(169a) Novel Catalysts for Selective Oxidation of Lower Alkanes

Olefins are industrially important starting molecules for the production of many oxygenated compounds and nitriles, obtained respectively by the oxidation and ammoxidation reactions. However, the high cost of such feedstocks have stimulated research on catalytic oxidation processes based on C2-C4 alkanes. Among different catalysts investigated, Mo-V-Te-Nb-Ox mixed metal oxide catalysts are very promising for oxidation, ammoxidation and oxidative dehydrogenation of lower alkanes. Recently, the Mo-V-Te-Nb-Ox catalysts with orthorhombic M1 phase structure received much attention as catalysts for (amm)oxidation of propane to acrylonitrile. However, the current M1 phase catalysts suffer from low thermal stability due to Te volatility and limited selectivity to acrylonitrile.

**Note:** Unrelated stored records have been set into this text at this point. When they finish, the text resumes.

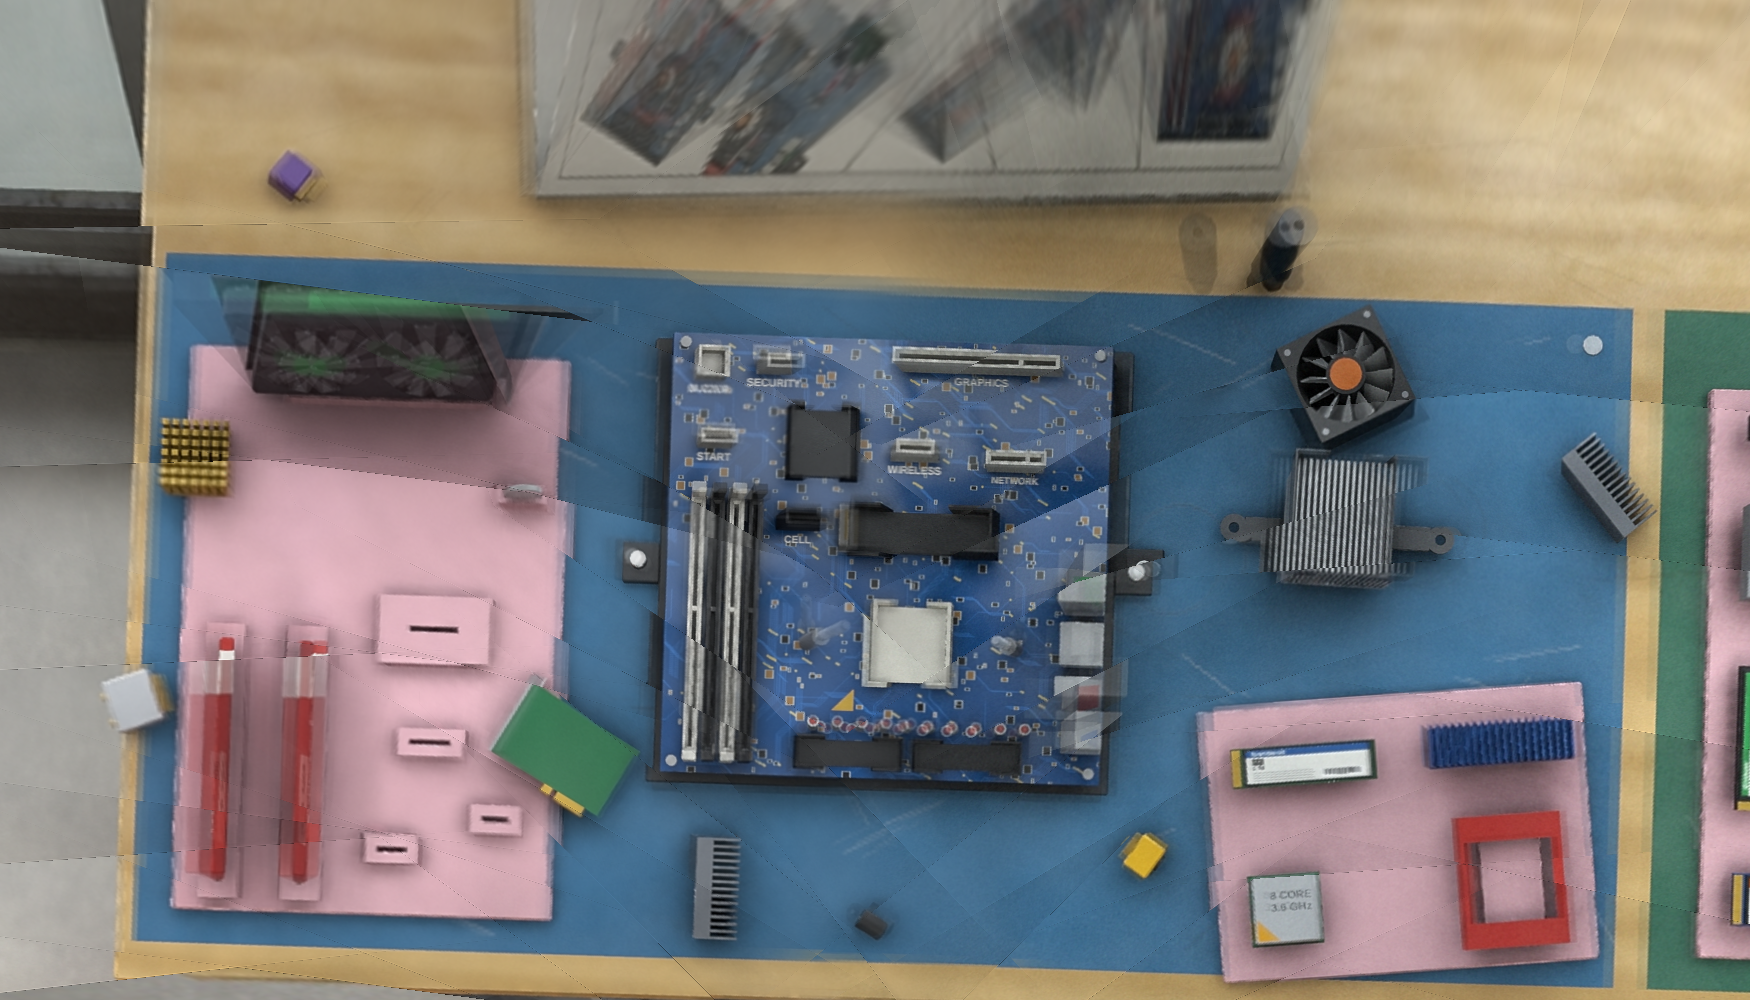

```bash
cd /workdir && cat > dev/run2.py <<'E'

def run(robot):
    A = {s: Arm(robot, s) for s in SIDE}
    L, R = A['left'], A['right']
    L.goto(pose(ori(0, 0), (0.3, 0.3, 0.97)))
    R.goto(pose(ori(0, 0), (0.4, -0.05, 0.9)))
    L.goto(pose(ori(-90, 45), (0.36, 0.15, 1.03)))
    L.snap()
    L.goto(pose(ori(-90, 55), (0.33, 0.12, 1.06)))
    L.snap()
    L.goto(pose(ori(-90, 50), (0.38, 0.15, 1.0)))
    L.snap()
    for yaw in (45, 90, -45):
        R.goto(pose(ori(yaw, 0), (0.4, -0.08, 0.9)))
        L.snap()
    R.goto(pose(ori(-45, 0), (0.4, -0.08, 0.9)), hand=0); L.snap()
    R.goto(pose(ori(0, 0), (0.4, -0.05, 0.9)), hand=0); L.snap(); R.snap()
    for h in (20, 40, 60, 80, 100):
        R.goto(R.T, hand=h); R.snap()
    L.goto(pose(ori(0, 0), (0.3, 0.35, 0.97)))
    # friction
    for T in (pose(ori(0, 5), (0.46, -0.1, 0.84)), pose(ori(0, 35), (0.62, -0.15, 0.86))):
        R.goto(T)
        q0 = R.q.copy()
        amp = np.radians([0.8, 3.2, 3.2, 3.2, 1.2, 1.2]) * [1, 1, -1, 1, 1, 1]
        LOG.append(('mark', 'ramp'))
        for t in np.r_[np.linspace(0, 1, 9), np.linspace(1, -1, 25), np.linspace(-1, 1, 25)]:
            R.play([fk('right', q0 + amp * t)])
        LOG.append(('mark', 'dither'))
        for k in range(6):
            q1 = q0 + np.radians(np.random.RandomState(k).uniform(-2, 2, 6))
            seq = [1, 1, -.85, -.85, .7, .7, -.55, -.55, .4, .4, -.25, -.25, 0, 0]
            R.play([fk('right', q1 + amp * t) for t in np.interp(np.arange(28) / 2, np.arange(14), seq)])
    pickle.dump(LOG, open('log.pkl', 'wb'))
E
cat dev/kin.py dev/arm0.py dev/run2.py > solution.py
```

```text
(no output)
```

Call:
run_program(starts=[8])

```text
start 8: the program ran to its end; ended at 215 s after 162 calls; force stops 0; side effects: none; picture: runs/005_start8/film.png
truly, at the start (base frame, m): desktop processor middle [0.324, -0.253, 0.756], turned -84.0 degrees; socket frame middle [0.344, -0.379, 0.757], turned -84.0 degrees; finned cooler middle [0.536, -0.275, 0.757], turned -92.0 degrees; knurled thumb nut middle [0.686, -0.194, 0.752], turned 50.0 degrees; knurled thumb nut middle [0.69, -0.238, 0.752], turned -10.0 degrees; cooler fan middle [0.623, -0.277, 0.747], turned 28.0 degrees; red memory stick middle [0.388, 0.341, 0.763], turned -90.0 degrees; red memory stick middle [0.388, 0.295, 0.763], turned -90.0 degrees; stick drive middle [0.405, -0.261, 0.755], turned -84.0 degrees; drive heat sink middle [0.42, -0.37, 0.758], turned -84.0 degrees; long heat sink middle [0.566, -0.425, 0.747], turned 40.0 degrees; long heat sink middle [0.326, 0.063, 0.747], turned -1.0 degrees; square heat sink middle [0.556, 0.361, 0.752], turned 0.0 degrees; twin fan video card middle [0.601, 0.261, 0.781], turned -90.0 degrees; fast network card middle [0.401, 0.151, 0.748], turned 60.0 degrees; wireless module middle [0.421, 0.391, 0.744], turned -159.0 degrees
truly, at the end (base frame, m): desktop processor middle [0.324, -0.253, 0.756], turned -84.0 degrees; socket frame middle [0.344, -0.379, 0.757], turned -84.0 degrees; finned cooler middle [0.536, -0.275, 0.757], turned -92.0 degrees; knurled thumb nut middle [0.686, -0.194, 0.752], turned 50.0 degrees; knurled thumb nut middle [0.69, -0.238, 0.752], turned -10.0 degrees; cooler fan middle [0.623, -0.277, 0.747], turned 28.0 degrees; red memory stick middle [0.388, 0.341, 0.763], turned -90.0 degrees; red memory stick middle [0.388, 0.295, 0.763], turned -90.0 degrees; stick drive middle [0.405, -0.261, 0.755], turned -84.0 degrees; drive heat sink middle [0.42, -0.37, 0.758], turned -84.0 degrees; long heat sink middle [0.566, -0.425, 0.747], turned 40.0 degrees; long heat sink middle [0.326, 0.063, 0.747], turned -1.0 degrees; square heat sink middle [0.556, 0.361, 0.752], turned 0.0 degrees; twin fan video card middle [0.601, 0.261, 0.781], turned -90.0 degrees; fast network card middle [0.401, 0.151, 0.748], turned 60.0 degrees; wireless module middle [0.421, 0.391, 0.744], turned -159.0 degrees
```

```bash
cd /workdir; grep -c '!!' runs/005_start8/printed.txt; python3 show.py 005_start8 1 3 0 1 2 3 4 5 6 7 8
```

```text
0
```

In this study we investigated the use of Fe, Ru and Au as promoters of thermal stability and selectivity in (amm)oxidation of C2-C4 alkanes over the M1 phase catalysts. Trivalent Fe is well known as an active component of catalysts employed for partial oxidation for ethane and propane, whereas small Ru and Au nanoparticles (<10 nm) exhibit unexpectedly high catalytic activities towards many types of catalytic reactions, such as selective oxidation, steam reforming and water-gas shift reaction. Selective (amm)oxidation of lower alkanes were investigated over hydrothermally synthesized Mo-V-Nb-Te-Ox, Mo-V-Nb-Fe-Ox as well as Au- and Ru-doped Mo-V-Nb-Te-Ox M1 phase catalysts. Au ad Ru dopants were introduced to the Mo-V-Nb-Te-Ox M1 phase catalysts were by the incipient wetness impregnation. The structural characteristics of multi-component Mo-V-Nb-Te-Ox, Mo-V-Nb-Fe-Ox, Ru- and Au-doped Mo-V-Nb-Te-Ox catalysts were investigated by X-ray diffraction (XRD), scanning electron microscopy (SEM), transmission electron microscopy (TEM) and N2 adsorption at 77 K. Selective (amm)oxidation of lower alkanes were carried out in a tubular reactor at 300-4300C. The total flow rate as well as the He: C2-C4: O2: NH3 molar ratios were varied to optimize the conversion of feed, selectivity and yield of the desired products. The experimental results showed that the Mo-V-Nb-Fe-Ox catalysts was least active as compared to all other catalysts tested, which may be due to the presence of a different phase other than the M1 phase. The best results were obtained over Au-doped Mo-V-Nb-Te-Ox catalysts in terms of alkane conversion, selectivity and yield of desired products. The enhanced catalytic activity of the Au-doped Mo-V-Nb-Te-Ox M1 phase catalysts may be attributed to the presence of the supported Au nanoparticles.